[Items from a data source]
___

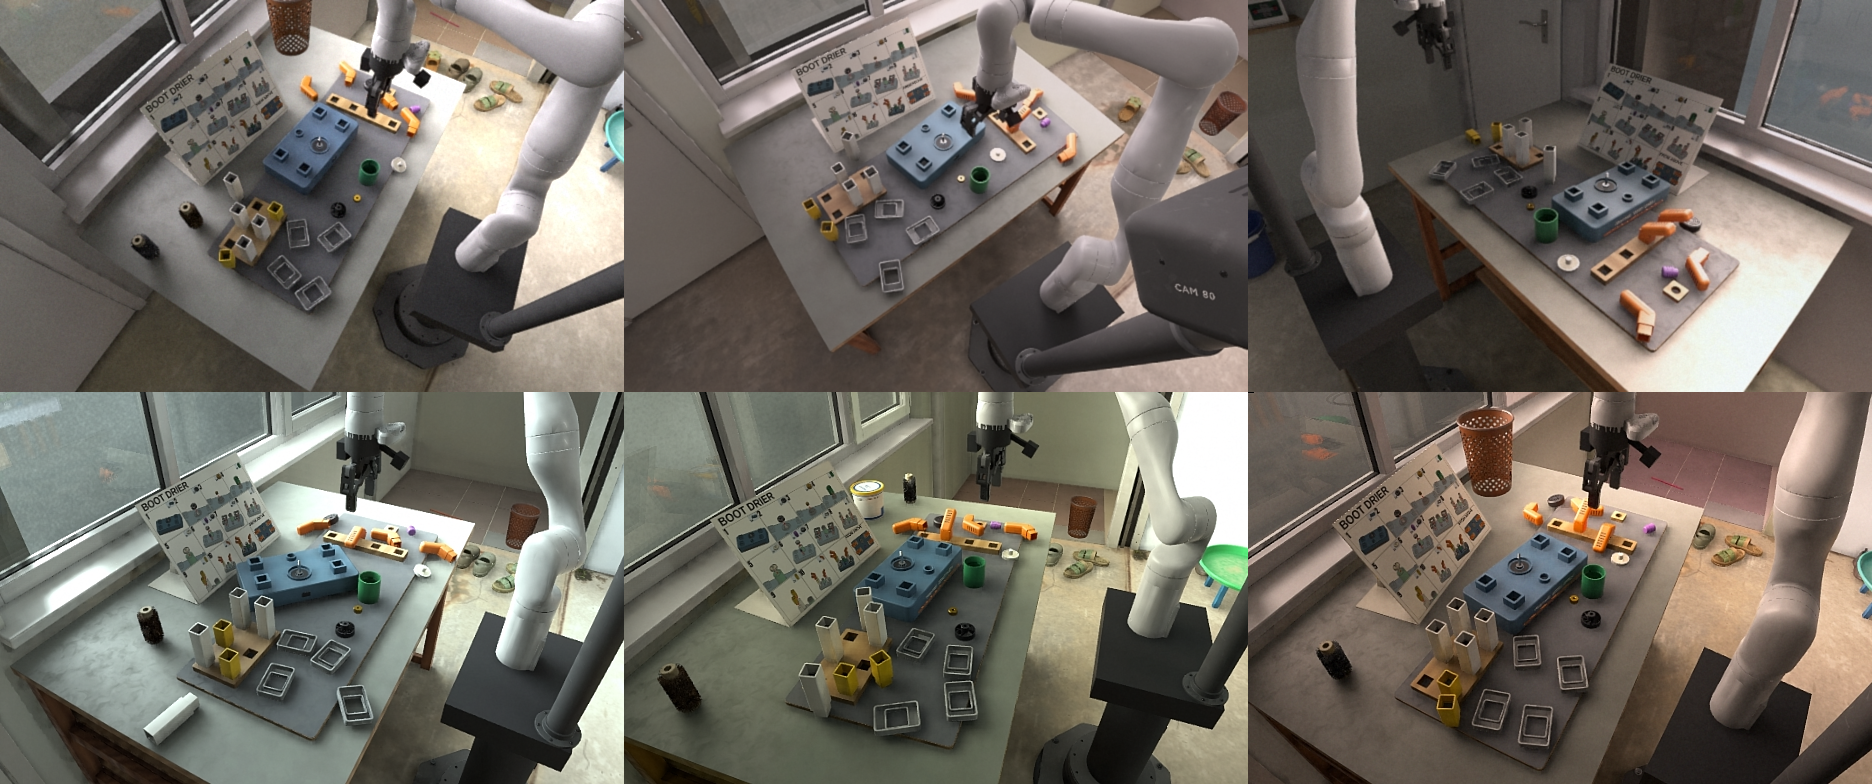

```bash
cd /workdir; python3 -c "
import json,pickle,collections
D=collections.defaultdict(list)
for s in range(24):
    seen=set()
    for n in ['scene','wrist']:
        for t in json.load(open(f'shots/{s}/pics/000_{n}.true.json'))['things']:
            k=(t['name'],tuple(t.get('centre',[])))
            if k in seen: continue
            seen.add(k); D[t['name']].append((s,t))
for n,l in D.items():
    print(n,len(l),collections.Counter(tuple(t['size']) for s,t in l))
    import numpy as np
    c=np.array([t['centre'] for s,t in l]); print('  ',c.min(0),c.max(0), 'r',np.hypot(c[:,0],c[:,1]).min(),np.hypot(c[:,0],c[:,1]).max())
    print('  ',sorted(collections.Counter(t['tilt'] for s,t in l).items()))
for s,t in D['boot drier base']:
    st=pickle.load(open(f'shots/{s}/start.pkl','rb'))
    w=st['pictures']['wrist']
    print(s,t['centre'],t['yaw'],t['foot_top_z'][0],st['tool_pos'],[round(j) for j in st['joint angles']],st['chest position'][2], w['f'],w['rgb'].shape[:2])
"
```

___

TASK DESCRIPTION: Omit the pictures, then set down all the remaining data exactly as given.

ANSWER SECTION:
```bash
cd /workdir; python3 -c "
import json,pickle,collections
D=collections.defaultdict(list)
for s in range(24):
    seen=set()
    for n in ['scene','wrist']:
        for t in json.load(open(f'shots/{s}/pics/000_{n}.true.json'))['things']:
            k=(t['name'],tuple(t.get('centre',[])))
            if k in seen: continue
            seen.add(k); D[t['name']].append((s,t))
for n,l in D.items():
    print(n,len(l),collections.Counter(tuple(t['size']) for s,t in l))
    import numpy as np
    c=np.array([t['centre'] for s,t in l]); print('  ',c.min(0),c.max(0), 'r',np.hypot(c[:,0],c[:,1]).min(),np.hypot(c[:,0],c[:,1]).max())
    print('  ',sorted(collections.Counter(t['tilt'] for s,t in l).items()))
for s,t in D['boot drier base']:
    st=pickle.load(open(f'shots/{s}/start.pkl','rb'))
    w=st['pictures']['wrist']
    print(s,t['centre'],t['yaw'],t['foot_top_z'][0],st['tool_pos'],[round(j) for j in st['joint angles']],st['chest position'][2], w['f'],w['rgb'].shape[:2])
"
```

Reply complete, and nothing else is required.